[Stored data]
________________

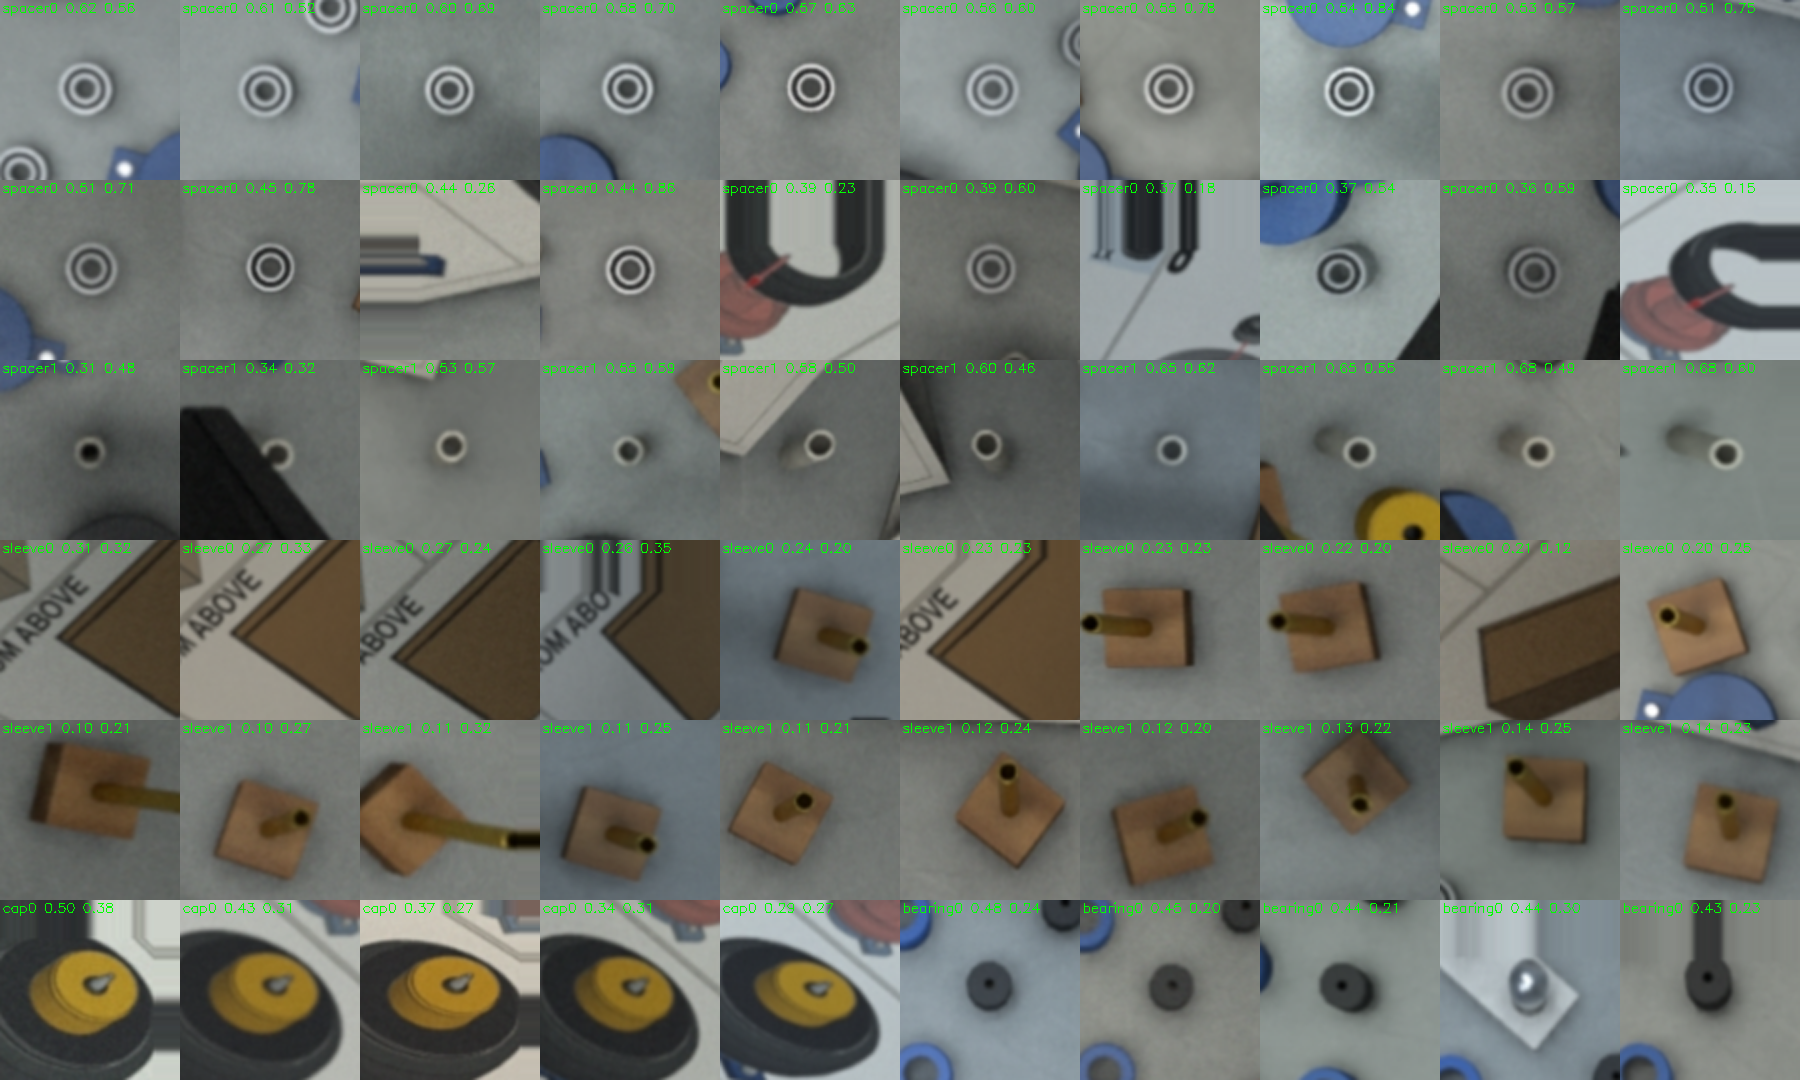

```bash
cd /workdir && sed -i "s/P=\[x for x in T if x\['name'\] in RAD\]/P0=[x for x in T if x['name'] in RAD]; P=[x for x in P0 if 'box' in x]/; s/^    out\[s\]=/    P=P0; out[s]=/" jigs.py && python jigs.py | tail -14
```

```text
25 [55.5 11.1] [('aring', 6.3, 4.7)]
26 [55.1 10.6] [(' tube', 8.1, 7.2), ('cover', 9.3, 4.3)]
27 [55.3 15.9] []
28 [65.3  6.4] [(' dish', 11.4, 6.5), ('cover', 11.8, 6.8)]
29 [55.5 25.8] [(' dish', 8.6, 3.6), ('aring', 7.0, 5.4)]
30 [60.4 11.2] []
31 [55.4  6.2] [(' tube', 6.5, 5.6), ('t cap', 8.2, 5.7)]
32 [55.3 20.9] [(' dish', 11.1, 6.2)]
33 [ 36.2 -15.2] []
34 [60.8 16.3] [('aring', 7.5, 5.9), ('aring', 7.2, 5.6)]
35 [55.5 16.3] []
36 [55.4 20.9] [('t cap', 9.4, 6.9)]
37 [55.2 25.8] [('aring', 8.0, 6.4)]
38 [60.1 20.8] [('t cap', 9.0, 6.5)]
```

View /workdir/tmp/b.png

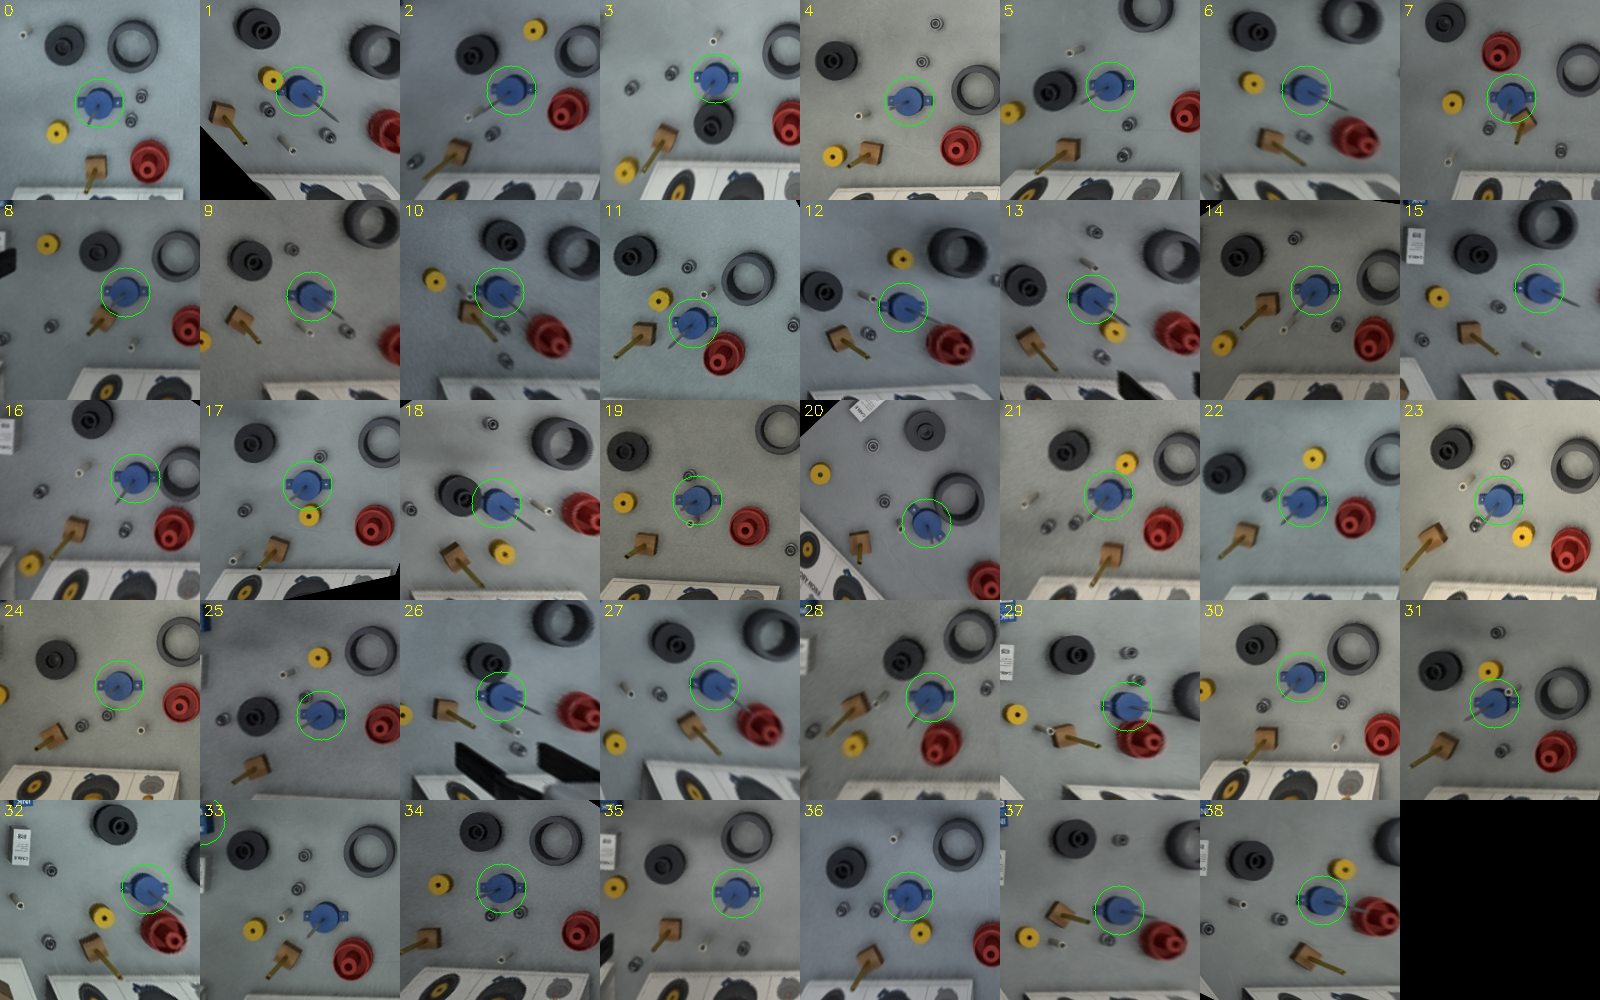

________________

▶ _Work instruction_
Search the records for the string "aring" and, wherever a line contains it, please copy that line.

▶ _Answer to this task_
25 [55.5 11.1] [('aring', 6.3, 4.7)]
29 [55.5 25.8] [(' dish', 8.6, 3.6), ('aring', 7.0, 5.4)]
34 [60.8 16.3] [('aring', 7.5, 5.9), ('aring', 7.2, 5.6)]
37 [55.2 25.8] [('aring', 8.0, 6.4)]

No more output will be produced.